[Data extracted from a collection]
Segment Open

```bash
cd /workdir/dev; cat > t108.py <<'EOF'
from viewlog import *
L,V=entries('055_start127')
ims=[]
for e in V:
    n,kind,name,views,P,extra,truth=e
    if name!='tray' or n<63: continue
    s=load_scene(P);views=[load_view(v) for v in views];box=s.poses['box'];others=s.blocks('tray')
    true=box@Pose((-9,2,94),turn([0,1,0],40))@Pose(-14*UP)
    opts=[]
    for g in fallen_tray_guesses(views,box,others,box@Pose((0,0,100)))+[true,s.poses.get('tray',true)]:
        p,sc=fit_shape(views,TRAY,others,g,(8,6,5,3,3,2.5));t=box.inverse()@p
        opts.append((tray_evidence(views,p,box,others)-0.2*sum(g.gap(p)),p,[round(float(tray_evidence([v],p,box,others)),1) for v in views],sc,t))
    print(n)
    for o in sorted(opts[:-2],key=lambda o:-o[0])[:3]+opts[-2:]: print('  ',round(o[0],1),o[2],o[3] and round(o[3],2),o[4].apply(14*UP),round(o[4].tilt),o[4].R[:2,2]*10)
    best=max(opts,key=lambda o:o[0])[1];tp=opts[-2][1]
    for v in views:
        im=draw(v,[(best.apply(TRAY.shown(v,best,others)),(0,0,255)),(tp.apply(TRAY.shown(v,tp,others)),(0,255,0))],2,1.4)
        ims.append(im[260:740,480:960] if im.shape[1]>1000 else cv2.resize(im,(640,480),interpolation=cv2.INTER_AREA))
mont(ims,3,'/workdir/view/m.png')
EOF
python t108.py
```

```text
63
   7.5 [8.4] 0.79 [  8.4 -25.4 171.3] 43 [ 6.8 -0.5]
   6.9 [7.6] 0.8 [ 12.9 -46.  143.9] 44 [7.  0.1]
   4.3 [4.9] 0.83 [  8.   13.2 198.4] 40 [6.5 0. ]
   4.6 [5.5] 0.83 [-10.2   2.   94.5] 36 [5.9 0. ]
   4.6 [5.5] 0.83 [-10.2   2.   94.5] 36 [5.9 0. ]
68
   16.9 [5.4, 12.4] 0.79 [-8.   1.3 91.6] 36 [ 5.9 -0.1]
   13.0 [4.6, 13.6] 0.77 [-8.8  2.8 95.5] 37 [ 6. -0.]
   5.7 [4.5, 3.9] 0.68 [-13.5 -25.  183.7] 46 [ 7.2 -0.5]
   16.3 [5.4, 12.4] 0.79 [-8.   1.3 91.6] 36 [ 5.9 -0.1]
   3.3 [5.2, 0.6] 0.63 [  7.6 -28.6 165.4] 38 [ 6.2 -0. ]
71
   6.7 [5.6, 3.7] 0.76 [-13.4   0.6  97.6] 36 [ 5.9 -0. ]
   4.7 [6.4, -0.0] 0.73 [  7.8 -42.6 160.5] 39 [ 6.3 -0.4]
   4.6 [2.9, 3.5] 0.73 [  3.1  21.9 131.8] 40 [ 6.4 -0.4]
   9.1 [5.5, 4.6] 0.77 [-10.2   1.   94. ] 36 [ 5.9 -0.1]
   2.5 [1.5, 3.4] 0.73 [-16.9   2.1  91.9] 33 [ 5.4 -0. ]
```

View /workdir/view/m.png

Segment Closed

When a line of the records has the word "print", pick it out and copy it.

    print(n)
    for o in sorted(opts[:-2],key=lambda o:-o[0])[:3]+opts[-2:]: print('  ',round(o[0],1),o[2],o[3] and round(o[3],2),o[4].apply(14*UP),round(o[4].tilt),o[4].R[:2,2]*10)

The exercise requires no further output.